Aave’s teams have presented a new stablecoin project called the GHO to their governance. With its over-collateralization mechanism, it would then fit into the operation of the protocol, which has already shown its resilience in the past.
Towards a native Aave stablecoin (AAVE)?
The Aave protocol teams have opened a discussion on the governance forum of their decentralized autonomous organization (DAO) about creating a new stablecoin. This stablecoin, dubbed the GHO, would be pegged to the dollar and offers some interesting ideas that should be detailed.
The GHO would be generated by the borrowers themselves in exchange for an over-collateralization of their debt. That is, one comes to deposit cryptocurrencies as collateral, for a higher value than what they wish to borrow. As with any debt, the GHO will involve paying interest. This interest will then be returned in full to the DAO’s treasury.

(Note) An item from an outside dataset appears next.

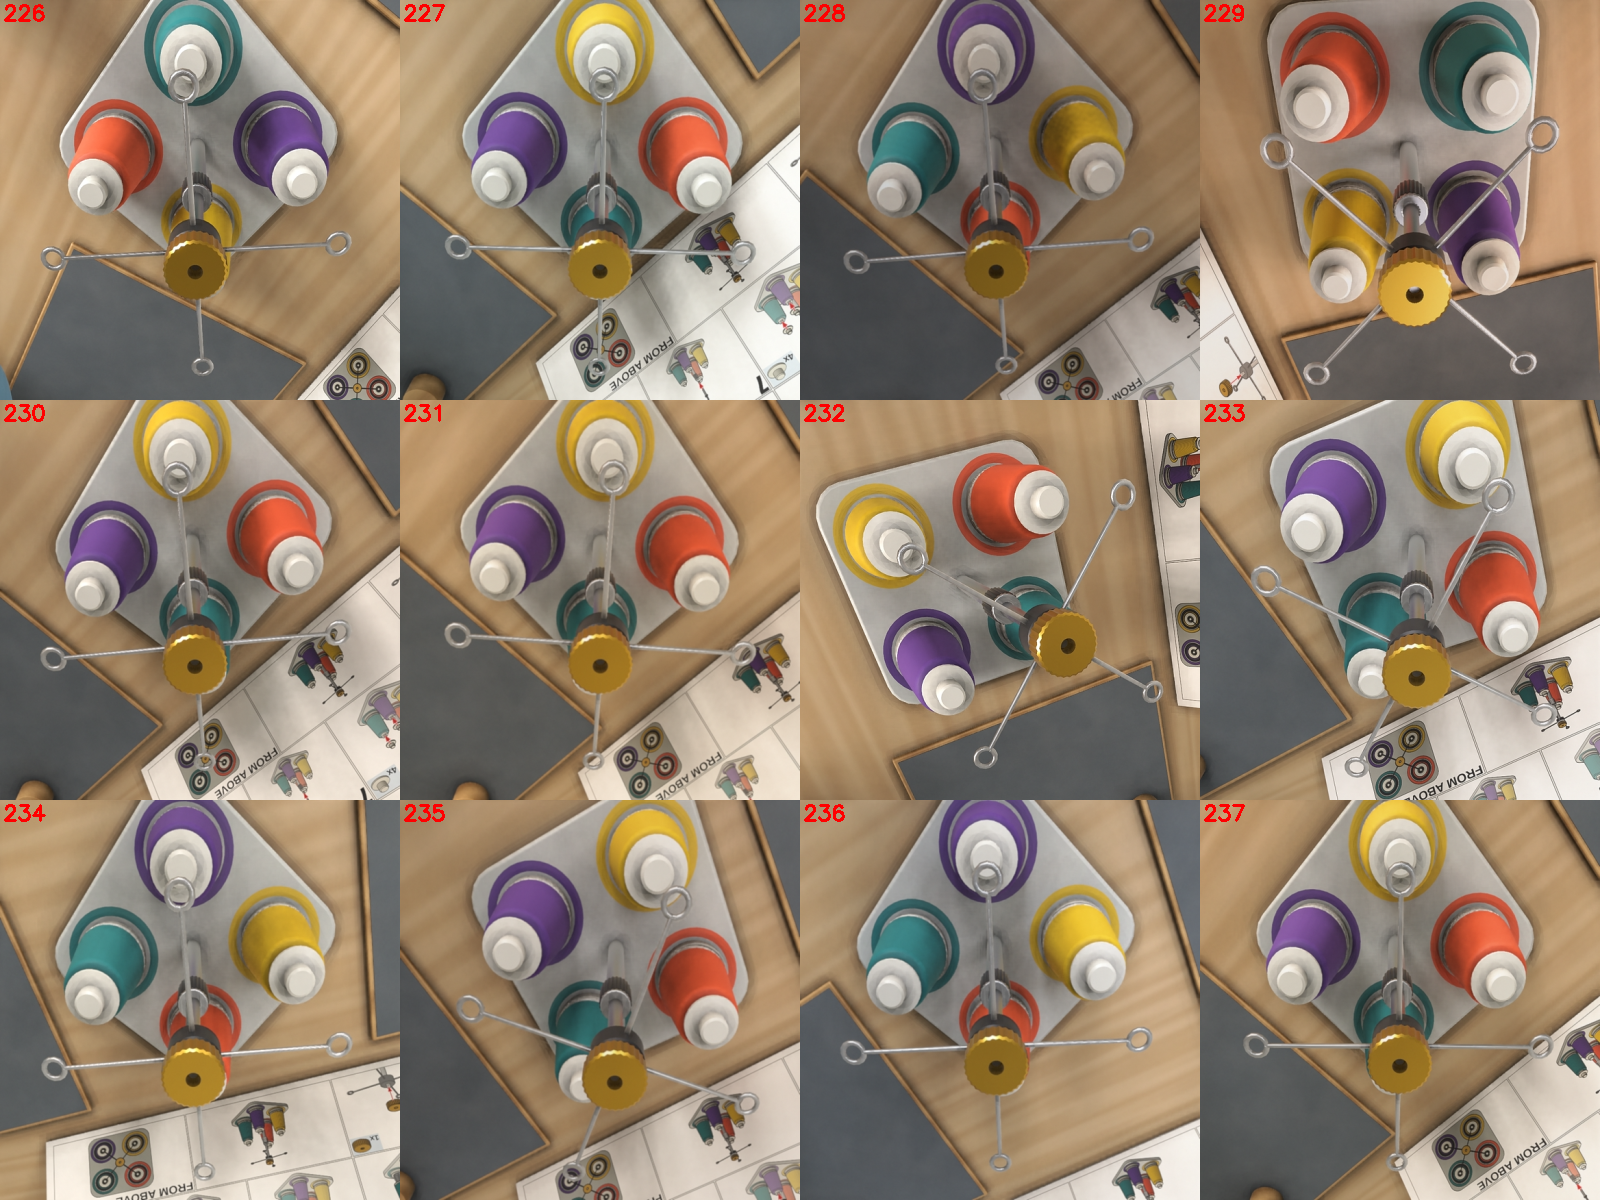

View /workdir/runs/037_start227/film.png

With this new stablecoin, Aave would also introduce the concept of a “Facilitator”. These would be actors such as decentralized finance protocols (DeFi) or even fully centralized entities that would be pre-approved by governance. The role would allow them to create GHOs according to their own mechanisms.
These mechanisms could be varied, such as securing the GHO by an algorithm or by bank reserves. The advantage of this diversity is that if one method fails, the whole edifice does not rest completely on it.
Each facilitator will also have a maximum limit of GHO, which it can allow to be hit. By definition, Aave would thus become the first GHO Facilitator with his over-collateralization mechanism.
The GHO will be minted on the Ethereum blockchain (ETH) and can be sent to other networks through the V3 protocol’s Bridge Portal.
The Aave community at the heart of the project
It is important to note that this project will only see the light of day if the DAO gives its approval. The same goes for all future decisions on stablecoin. Depending on governance votes, stkAAVE holders will be able to receive an interest reduction on the GHO loan. To get stkAAVE, you have to store Aave tokens in the treasury that secures the protocol: the Safety Module.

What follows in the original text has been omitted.